Упираясь и хватаясь за все, что можно, я сбросил ему ремень и полез вниз. Это оказалось легче, чем казалось — у страха, как известно, глаза велики. Через несколько секунд я стоял рядом с Давидом, который вытянул палец, указывая на что-то похожее на узкую дорогу. До нее было метров пятнадцать, но спуск здесь был не таким крутым, и минут через пять мы уже стояли на горном проселке, по которому не проехал бы даже вездеход. Дорога, если можно так назвать, была завалена осыпавшимися камнями разных размеров, хотя пешком по ней вполне можно было идти. Ниже дорога скрывалась за поворотом, но это было неважно — я уже начал привыкать к тому, что здесь вообще не может быть ничего прямого и безопасного. Дойдем до поворота, там и решим!
Спуск по дороге занял больше двух часов. За это время мы успели сделать по глотку вонючей чачи, перекурить и поговорить о том, что ждет нас во Владике и не только. Давид не скрывал своего страха, искренне считая себя виновным в наших приключениях, а я вновь подумал, что Тамаз был неправ — никакой он не дурачок. Просто неопытный юнец, которого за прошедшие сутки жизнь многому научила, что было понятно по изменившемуся тону и словам…
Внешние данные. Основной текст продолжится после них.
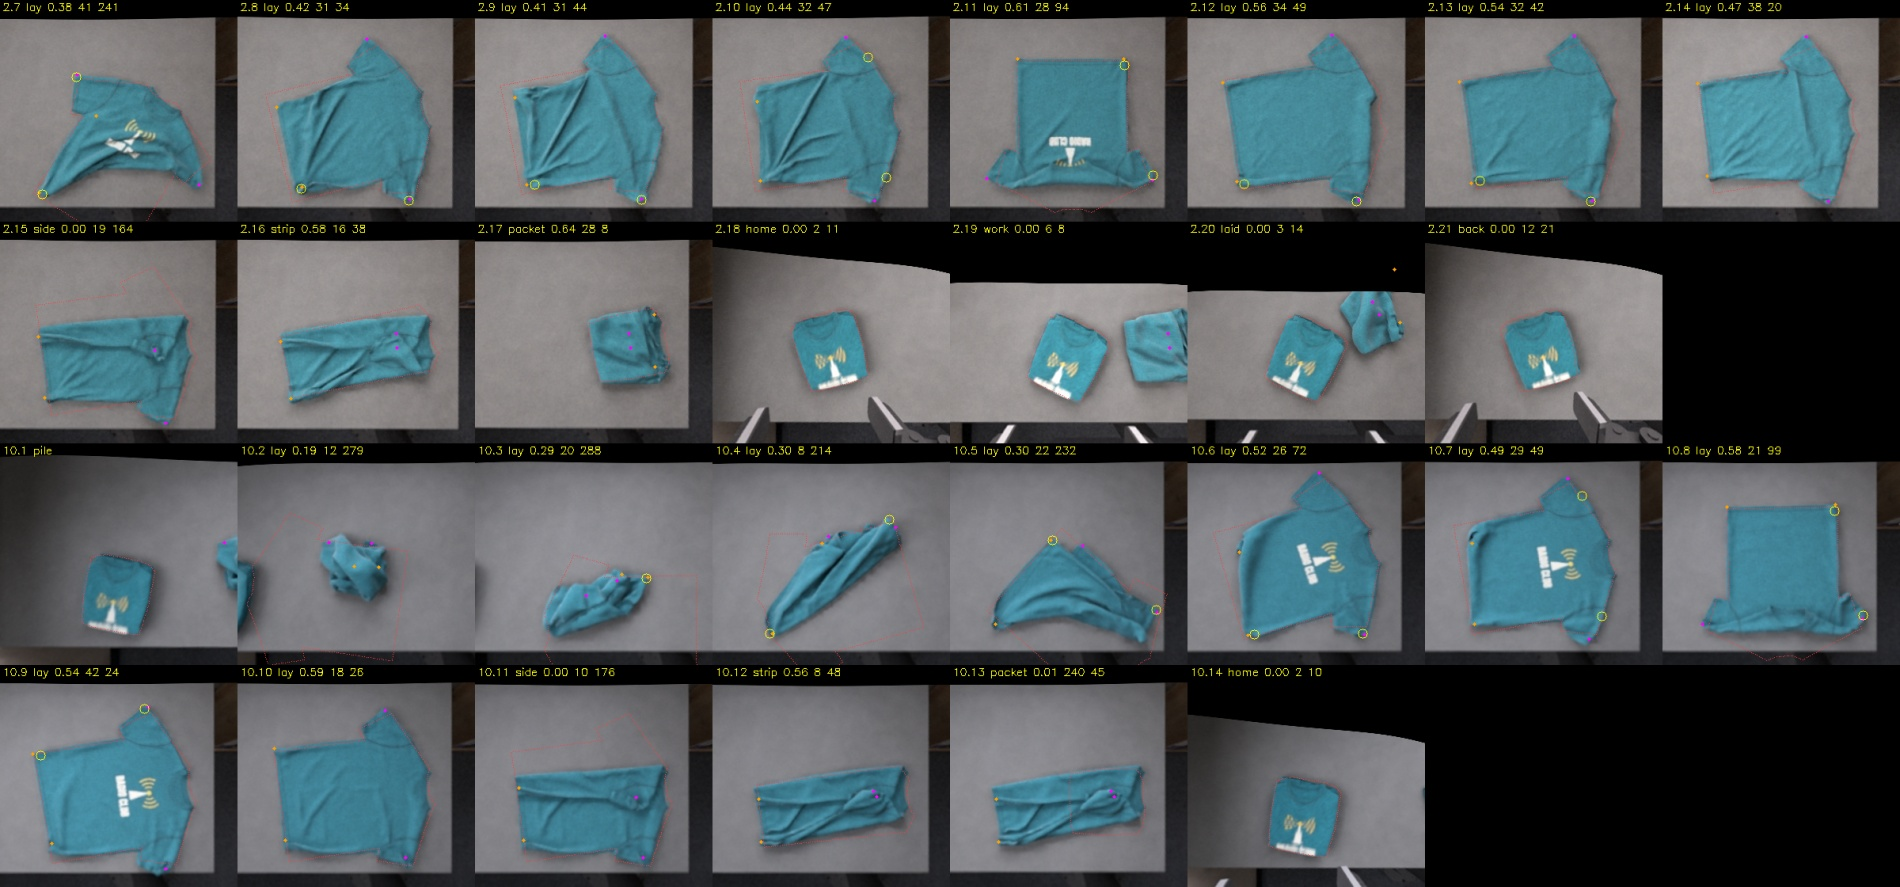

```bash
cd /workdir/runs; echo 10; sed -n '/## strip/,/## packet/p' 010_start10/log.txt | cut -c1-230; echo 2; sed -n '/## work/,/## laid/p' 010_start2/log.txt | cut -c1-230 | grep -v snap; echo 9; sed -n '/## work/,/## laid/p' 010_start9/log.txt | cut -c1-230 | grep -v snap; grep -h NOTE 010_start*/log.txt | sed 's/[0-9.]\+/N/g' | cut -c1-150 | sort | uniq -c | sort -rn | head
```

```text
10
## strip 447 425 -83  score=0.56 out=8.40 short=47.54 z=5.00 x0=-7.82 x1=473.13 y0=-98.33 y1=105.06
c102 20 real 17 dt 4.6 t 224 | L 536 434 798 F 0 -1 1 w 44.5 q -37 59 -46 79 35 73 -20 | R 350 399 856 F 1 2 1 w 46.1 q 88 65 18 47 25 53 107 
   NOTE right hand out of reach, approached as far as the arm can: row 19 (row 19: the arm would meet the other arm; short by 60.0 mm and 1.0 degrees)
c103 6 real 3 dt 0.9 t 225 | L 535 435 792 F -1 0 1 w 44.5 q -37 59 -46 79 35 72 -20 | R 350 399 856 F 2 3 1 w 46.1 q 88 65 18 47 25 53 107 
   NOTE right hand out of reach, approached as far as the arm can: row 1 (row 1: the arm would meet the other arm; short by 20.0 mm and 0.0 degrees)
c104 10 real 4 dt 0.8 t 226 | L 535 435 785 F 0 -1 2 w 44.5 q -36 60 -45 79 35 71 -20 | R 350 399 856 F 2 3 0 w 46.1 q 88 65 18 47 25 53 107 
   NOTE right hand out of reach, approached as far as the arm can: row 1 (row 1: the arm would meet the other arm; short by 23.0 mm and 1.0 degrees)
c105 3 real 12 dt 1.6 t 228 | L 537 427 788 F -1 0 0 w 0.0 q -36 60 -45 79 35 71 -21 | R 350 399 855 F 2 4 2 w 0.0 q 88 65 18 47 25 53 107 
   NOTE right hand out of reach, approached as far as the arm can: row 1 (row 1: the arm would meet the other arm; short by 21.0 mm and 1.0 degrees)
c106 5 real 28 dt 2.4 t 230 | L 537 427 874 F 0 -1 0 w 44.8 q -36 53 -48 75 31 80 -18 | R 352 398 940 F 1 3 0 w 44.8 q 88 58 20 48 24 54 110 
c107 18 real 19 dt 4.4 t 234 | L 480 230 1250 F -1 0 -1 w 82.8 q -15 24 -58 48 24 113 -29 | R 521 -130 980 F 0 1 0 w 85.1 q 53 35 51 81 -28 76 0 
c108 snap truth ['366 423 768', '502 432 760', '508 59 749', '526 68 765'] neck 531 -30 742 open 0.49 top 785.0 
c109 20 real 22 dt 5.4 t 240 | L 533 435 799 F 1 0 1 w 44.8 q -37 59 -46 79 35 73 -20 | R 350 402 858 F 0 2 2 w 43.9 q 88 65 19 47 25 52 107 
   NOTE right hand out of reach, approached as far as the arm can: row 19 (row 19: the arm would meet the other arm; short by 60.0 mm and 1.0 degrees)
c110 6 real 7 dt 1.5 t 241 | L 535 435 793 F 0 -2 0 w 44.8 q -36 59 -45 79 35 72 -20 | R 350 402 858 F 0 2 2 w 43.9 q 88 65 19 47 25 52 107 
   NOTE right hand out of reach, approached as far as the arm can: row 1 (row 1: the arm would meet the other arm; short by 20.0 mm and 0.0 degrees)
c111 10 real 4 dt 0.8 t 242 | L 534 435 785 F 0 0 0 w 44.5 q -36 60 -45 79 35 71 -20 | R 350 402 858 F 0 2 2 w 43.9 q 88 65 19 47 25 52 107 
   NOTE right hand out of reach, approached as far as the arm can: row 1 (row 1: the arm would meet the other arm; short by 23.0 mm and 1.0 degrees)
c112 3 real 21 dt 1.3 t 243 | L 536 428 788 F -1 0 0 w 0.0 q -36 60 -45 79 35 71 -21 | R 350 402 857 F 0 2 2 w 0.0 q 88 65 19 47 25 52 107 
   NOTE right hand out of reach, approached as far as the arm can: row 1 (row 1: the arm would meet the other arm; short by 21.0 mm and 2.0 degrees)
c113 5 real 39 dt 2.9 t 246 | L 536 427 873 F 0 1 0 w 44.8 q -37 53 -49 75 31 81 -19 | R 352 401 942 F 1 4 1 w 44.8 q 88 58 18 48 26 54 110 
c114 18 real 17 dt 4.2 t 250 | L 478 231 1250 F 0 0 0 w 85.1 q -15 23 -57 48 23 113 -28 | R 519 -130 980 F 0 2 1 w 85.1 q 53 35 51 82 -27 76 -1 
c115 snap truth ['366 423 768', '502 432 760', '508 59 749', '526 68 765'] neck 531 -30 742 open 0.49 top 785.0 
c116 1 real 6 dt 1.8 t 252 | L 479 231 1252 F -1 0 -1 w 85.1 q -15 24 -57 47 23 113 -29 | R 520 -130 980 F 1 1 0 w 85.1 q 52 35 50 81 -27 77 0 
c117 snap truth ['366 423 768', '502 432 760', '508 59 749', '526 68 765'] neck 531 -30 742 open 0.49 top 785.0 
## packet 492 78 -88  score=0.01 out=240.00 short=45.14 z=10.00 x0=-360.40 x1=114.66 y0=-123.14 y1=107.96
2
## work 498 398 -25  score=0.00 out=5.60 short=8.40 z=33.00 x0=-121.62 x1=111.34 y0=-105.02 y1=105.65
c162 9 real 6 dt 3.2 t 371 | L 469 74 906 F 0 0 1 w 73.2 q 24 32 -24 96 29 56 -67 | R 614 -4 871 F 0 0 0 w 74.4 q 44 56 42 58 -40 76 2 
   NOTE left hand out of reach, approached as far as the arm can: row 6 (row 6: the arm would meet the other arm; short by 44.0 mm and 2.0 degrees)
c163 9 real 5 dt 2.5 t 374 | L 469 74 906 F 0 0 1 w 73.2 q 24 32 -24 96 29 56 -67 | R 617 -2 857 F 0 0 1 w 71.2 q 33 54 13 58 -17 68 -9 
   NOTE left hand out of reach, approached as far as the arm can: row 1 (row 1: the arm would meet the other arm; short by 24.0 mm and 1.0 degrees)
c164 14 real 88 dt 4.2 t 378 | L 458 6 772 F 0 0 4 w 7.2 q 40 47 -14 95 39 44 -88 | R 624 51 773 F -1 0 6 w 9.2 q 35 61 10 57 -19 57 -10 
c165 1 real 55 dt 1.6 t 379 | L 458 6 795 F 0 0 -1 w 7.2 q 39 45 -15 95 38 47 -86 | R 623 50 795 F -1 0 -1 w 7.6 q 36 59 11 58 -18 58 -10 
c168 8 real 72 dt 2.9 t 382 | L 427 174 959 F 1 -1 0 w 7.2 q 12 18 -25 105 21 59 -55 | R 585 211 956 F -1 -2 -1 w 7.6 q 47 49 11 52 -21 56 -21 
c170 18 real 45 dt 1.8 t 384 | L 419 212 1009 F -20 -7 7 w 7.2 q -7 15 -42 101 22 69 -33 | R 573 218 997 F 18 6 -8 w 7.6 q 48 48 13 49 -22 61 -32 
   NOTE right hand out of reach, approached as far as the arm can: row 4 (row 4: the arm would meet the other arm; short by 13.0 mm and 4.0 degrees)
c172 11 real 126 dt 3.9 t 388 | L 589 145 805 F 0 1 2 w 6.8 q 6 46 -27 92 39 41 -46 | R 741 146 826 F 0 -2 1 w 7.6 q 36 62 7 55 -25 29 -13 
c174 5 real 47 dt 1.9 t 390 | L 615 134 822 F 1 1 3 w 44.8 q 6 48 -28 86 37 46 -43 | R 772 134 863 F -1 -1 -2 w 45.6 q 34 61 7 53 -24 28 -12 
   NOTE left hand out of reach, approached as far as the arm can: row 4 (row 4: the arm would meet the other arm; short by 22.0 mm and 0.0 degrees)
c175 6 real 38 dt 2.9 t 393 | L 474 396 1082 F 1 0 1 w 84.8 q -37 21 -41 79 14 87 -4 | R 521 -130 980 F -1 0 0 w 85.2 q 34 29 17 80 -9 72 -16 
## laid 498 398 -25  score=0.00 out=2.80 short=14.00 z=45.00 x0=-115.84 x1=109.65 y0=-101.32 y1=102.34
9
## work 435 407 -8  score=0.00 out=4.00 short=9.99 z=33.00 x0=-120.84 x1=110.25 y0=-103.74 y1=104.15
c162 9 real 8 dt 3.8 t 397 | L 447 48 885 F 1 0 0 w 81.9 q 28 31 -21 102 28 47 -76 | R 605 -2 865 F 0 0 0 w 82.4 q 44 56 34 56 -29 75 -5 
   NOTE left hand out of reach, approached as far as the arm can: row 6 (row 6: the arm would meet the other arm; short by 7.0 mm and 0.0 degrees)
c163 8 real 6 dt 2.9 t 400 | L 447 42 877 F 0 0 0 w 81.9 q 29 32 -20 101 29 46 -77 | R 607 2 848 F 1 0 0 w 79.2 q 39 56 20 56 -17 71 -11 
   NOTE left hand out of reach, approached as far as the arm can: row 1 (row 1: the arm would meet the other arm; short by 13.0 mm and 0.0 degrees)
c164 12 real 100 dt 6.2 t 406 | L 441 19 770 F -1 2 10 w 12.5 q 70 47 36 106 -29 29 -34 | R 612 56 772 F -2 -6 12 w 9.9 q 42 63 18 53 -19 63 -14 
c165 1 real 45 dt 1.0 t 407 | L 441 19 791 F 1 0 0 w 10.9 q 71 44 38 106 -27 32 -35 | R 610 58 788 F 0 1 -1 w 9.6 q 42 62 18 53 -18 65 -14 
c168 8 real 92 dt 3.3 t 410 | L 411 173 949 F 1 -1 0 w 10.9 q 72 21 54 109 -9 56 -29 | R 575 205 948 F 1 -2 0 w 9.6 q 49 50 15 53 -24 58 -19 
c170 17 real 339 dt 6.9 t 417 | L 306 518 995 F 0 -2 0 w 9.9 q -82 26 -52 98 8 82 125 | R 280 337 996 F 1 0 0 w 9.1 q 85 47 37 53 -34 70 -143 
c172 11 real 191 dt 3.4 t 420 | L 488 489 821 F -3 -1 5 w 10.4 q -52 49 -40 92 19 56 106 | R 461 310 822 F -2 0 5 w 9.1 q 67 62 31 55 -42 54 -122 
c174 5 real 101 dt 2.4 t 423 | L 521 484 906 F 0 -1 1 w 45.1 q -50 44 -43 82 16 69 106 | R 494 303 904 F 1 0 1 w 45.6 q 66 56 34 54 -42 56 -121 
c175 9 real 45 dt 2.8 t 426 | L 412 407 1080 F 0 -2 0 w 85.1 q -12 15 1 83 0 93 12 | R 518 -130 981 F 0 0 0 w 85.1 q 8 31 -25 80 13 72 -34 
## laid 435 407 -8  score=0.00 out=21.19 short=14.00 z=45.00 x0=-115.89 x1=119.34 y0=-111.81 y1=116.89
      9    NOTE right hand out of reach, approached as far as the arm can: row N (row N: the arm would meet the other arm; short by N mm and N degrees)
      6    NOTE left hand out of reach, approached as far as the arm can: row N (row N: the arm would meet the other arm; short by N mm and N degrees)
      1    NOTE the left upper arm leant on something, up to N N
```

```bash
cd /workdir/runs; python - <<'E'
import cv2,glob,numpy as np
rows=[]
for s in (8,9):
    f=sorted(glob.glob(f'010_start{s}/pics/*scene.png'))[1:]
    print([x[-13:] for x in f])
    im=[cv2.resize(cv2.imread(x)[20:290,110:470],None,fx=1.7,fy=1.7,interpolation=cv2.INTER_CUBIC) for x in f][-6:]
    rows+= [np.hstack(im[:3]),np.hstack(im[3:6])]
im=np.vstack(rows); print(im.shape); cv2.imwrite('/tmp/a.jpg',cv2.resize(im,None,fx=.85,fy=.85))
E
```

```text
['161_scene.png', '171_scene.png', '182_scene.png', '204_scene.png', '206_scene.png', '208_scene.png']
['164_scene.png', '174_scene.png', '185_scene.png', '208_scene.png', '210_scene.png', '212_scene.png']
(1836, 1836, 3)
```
Передохнув после утомительного спуска, мы пошли по такому же проселку, отличавшемуся от горной дороги лишь тем, что на ней не было сваленных в кучи камней и виднелись следы жизнедеятельности каких-то животных.
— Ден, — Давид посмотрел на меня, словно собираясь с духом, — что Жоре скажем?
— Скажем, как было, — ответил я, думая о том, как бы уже не было поздно что-то говорить.
— Он убьет меня! — уныло проговорил мой спутник.
— Ну, от этого еще никто не умирал!
Я подмигнул ему. Сегодня он уже не казался мне спесивым юнцом и, если в Москве еще не поубивали друг друга, про себя я уже решил, что не дам его в обиду. Все ошибаются, особенно в юности — если убивать за каждую глупость или, как в случае с Давидом, непродуманности, на земле уже давно жили бы только животные.
— Все из-за этого Сосо…, — затянул Давид, но был перебит мною сразу.
— Не надо искать виноватого. Ты тоже накосячил. Зачем было брать свадебную машину, зная, что она поедет куда-то в жопу мира, а не в город? Не мог остановить машину и заплатить, чтобы довезли тебя до аэропорта?
— Я думал…, так безопасней.
— Думал он, — проворчал я, стараясь не дать раздражению овладеть мною, — надо было приехать в порт, где мы взяли бы такси и спокойно доехали бы до Владика. Ясно?
— Ясно, — совсем упавшим голосом ответил Давид.
— Ладно, я тоже виноват, что настоял на походе в горы. Нужно было идти по дороге, пока не дошли бы до развилки, о которой говорил Тамаз.
— Ден…, — он посмотрел на меня, словно в нерешительности, — а откуда там развилка? Мы же в горах были, там ничего такого не бывает.
— Ну, где-то не бывает, а где-то, наверно, есть, — бросил я, подумав, что парень не так уж и неправ, — может, там была какая-нибудь дорога в горы? В село или еще куда?
— Мы же из Беслана ехали по этой дороге, — упрямо продолжал Давид, — как заехали на серпантин, я не видел никакой развилки.
Я попытался вспомнить вчерашний путь из аэропорта, но понял, что это бесполезно — в голове мелькали картинки из нашего пешего путешествия, все остальное, включая самолет, казалось чем-то из далекого прошлого.
— Не парься. Все равно уже не узнаем, была там развилка или нет. Главное, добраться до города. Кстати, а где рубли?
— У мамы, — ответил Давид, и у меня чуть отлегло от сердца.
— Ну, если у мамы, это уже неплохо, — я сильно хлопнул его по плечу, — не вешай нос! Мы живы, нас не ограбили, остальное мелочи! А Жоре я скажу, чтоб не ругал тебя сильно. Обещаю!
Давид с благодарностью посмотрел на меня.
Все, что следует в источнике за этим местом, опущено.